On the last day of the week, markets woke up with a game changer in the body of good news. Gilead Sciences reported that its drug remdesivir is able to cut the mortality rate in COVID-19 patients by 62 percent.
At the moment of the news, Wall Street was trading down between anxiety and risk aversion due to the latest development in the COVID-19 saga. Daily cases are on the rise in the United States and the rest of the world.
According to the latest update of the COVID-19 Dashboard published by the Center for Systems Science and Engineering at Johns Hopkins University, over 12.5 million cases have been confirmed in 188 countries worldwide. The new coronavirus has killed more than 560 thousand people.
The United States is the most affected country globally, with almost 3.2 million cases and more than 134 thousand people killed by illness associated with the virus. Around 66 thousand new cases are reported every day in the American union, while over 220 thousand globally.
In that framework, markets were worried about the reopening plans in America, Europe, Asia, and Latin America, which is now suffering its peaks in daily cases.
However, everything changed with the remdesivir report. The news that says the mortality rate can be cut by more than half fueled market optimism across the world's most important indexes.
On Friday, the Dow Jones Industrial Average rose 369.21 points or 1.44 percent to close at 26,075.30, near the highs of the day. The S6P 500 added 32.99 points or 1.05 percent to end the session at 3,185.04, one point shy of its daily high.

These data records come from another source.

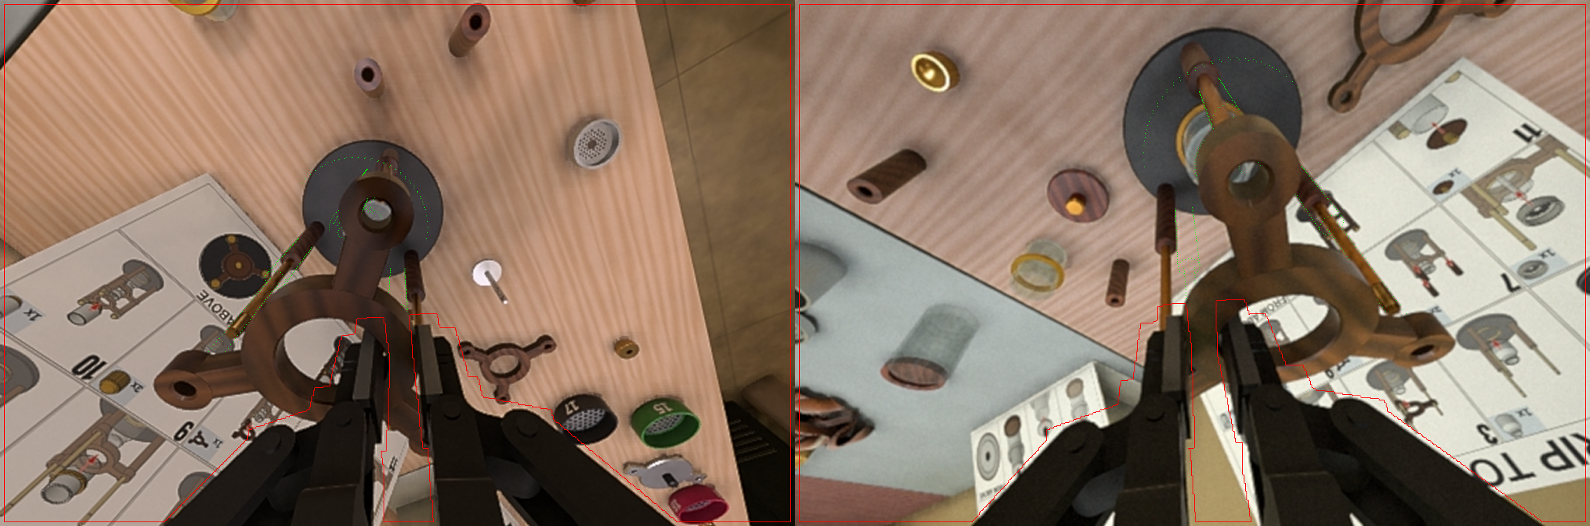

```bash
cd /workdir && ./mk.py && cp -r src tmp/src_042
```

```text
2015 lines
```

The NASDAQ Composite gained 69.69 points or 0.66 percent to finish the day at 10,617.44. On the week, the DJIA added 0.96 percent, the S&P 500 closed 1.76 percent up, and the NASDAQ was 4.01 percent.
Why? The market is now thinking that there will be many cases of COVID-19, but the mortality rate wouldn't be too bad, so one less problem. Reopening plans can go on.
In the Gilead Science analysis, "remdesivir was associated with an improvement in clinical recovery and a 62 percent reduction in the risk of mortality compared with standard of care," the report says. However, they warned that it is "an important finding that requires confirmation in prospective clinical trials."
Now, let's talk about the Gilead Sciences share, aka GILD, as a matter of context.
GILD shares popped 2.15 percent on Friday following the news on remdesivir, and it closed at 76.32. Friday was the first positive closing after four declining days.
On the week, Gilead recovered almost all its initial losses to close 0.04 percent negative on the period. The critical point is that in the weekly chart, the GILD unit seems to have found a strong middle term support at $74.00.
For Gilead Sciences, analysts are split on their opinions.
On the one hand, TheStreet Quant Ratings has GILD as a "buy" share with a target price of $89.87. "Looking at where the stock is today compared to one year ago, we find that it is not only higher, but it has also clearly outperformed the rise in the S&P 500 over the same period, despite the company's weak earnings results."
On the other hand, CFRA analysts consider Gilead Sciences as a "sell" with a 12-month target price of $74.00. "We expect GILD's HIV franchise to continue growing until 2021, when we expect U.S. generic competition to begin eroding GILD's HIV leadership."
However, the last piece of news about remdesivir is changing all the Gilead outlook with a potential and robust revenue stream.
And at the top of it, Gilead's finding is also changing the market perception of economic reopenings in the time of the new coronavirus.